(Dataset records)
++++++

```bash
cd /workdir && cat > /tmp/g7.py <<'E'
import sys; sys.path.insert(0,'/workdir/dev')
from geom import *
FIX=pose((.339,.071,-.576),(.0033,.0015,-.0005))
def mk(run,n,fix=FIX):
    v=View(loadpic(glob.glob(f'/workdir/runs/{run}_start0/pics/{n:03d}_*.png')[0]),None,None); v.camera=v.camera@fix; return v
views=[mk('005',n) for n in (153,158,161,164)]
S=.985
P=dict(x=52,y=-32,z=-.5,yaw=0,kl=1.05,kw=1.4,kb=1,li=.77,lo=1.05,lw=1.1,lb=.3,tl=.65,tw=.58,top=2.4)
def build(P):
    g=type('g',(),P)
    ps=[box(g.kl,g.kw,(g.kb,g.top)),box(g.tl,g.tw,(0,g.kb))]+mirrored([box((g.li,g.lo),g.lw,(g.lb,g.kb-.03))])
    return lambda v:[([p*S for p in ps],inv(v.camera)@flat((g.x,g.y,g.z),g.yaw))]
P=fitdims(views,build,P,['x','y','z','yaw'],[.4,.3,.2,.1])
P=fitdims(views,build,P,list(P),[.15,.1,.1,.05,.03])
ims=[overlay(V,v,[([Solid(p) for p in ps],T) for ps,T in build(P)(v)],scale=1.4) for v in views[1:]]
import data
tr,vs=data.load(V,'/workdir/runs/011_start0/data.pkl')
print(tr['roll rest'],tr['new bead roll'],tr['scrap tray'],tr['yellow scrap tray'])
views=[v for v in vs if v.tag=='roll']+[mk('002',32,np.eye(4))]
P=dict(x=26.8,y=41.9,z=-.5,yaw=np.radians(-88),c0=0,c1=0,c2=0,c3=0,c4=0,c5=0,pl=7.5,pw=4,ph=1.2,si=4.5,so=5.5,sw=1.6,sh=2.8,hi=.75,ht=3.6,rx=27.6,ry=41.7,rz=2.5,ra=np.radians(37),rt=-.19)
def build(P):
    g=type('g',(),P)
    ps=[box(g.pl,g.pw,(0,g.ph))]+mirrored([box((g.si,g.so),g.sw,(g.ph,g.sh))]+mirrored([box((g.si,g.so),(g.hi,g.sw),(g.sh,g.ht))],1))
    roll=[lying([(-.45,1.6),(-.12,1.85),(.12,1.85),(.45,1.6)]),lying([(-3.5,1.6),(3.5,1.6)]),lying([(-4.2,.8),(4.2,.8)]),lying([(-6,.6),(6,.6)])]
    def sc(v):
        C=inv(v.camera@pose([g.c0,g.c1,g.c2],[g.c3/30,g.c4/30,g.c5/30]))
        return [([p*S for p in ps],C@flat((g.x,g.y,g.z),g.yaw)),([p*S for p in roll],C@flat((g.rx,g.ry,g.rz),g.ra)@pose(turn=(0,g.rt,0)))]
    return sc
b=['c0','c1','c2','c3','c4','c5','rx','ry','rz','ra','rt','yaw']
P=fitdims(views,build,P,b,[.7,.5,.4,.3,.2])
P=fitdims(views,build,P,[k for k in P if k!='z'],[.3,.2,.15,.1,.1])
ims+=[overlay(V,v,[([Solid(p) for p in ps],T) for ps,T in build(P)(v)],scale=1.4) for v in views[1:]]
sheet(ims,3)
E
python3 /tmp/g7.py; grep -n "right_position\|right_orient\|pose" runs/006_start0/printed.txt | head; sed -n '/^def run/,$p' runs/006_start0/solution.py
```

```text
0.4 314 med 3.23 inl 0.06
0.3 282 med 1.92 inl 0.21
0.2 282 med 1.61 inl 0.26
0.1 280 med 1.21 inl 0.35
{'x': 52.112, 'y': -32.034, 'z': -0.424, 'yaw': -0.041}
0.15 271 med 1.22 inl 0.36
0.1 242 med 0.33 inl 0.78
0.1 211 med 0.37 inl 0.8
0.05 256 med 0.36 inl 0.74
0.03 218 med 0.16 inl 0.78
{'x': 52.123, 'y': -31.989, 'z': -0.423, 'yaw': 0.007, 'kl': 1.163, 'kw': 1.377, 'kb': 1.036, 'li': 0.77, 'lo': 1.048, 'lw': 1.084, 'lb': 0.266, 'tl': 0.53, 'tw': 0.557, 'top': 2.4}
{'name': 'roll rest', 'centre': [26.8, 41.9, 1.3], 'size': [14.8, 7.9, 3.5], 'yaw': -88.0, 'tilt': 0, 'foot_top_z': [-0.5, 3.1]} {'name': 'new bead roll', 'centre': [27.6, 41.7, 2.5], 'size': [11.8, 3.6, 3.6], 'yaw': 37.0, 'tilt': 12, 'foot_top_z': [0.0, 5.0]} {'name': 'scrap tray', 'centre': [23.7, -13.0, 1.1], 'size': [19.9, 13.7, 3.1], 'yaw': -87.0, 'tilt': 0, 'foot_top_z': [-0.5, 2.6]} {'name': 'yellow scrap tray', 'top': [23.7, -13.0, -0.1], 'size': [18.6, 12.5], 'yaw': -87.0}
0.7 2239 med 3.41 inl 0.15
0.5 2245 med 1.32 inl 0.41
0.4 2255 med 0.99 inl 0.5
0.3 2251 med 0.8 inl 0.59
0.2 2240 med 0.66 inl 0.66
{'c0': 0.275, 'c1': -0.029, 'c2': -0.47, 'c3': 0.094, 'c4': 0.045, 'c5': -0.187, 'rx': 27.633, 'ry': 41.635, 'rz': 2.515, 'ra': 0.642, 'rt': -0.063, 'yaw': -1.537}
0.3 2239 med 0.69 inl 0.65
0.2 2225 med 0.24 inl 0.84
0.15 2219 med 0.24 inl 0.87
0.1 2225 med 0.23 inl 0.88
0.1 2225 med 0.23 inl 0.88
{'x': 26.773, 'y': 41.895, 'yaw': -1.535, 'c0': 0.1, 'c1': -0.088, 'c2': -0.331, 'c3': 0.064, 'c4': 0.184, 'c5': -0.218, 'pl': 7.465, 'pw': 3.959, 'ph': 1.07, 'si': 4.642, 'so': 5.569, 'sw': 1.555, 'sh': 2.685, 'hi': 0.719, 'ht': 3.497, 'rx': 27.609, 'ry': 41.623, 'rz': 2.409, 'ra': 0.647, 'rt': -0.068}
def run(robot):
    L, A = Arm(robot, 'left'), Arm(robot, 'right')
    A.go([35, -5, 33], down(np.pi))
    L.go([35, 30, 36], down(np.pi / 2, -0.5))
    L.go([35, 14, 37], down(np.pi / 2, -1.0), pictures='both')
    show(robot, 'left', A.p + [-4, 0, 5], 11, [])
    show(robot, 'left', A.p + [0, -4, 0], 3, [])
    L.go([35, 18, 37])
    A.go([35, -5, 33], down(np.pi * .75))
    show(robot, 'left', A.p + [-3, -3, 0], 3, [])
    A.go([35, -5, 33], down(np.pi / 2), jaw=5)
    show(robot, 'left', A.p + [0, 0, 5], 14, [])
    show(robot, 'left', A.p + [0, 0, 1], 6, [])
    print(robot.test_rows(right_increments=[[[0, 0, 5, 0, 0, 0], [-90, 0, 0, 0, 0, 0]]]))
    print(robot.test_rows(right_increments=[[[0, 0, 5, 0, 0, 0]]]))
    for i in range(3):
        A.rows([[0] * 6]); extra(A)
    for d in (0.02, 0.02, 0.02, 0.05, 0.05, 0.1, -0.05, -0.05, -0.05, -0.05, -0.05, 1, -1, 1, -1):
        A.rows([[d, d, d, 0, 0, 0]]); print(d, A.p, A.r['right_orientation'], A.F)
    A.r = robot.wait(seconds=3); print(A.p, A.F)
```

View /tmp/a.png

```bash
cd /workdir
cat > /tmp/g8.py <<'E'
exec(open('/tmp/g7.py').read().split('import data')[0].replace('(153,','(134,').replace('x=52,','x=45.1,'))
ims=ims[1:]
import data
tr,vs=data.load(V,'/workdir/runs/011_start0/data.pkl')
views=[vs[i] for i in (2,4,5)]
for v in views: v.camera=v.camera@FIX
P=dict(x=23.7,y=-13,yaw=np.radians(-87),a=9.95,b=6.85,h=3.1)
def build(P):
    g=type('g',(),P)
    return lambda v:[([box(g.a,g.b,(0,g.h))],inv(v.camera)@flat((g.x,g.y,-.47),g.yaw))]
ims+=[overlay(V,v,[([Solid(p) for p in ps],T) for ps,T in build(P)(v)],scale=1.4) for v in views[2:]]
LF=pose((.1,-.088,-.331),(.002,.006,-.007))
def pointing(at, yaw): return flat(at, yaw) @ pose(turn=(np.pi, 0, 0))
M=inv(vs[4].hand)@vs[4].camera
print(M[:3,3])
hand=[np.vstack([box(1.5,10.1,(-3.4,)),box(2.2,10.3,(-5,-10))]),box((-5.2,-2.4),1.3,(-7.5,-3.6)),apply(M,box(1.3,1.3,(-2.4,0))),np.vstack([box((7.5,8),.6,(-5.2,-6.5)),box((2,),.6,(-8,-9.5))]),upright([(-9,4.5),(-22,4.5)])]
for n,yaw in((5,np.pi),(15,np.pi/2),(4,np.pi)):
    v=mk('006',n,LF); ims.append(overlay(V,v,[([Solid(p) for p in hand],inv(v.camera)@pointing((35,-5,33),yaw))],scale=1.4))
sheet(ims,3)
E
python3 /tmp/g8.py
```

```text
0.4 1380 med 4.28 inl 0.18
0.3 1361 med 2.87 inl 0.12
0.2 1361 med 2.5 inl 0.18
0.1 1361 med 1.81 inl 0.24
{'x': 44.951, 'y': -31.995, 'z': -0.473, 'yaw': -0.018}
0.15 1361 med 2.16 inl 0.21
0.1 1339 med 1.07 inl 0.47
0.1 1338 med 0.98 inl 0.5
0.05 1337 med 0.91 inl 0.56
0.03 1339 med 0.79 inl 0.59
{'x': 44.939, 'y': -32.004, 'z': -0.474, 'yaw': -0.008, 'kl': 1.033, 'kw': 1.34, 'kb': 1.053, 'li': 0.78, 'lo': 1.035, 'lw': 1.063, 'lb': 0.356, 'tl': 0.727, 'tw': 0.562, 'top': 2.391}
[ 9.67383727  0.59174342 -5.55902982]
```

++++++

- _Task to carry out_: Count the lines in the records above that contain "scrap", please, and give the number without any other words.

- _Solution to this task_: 2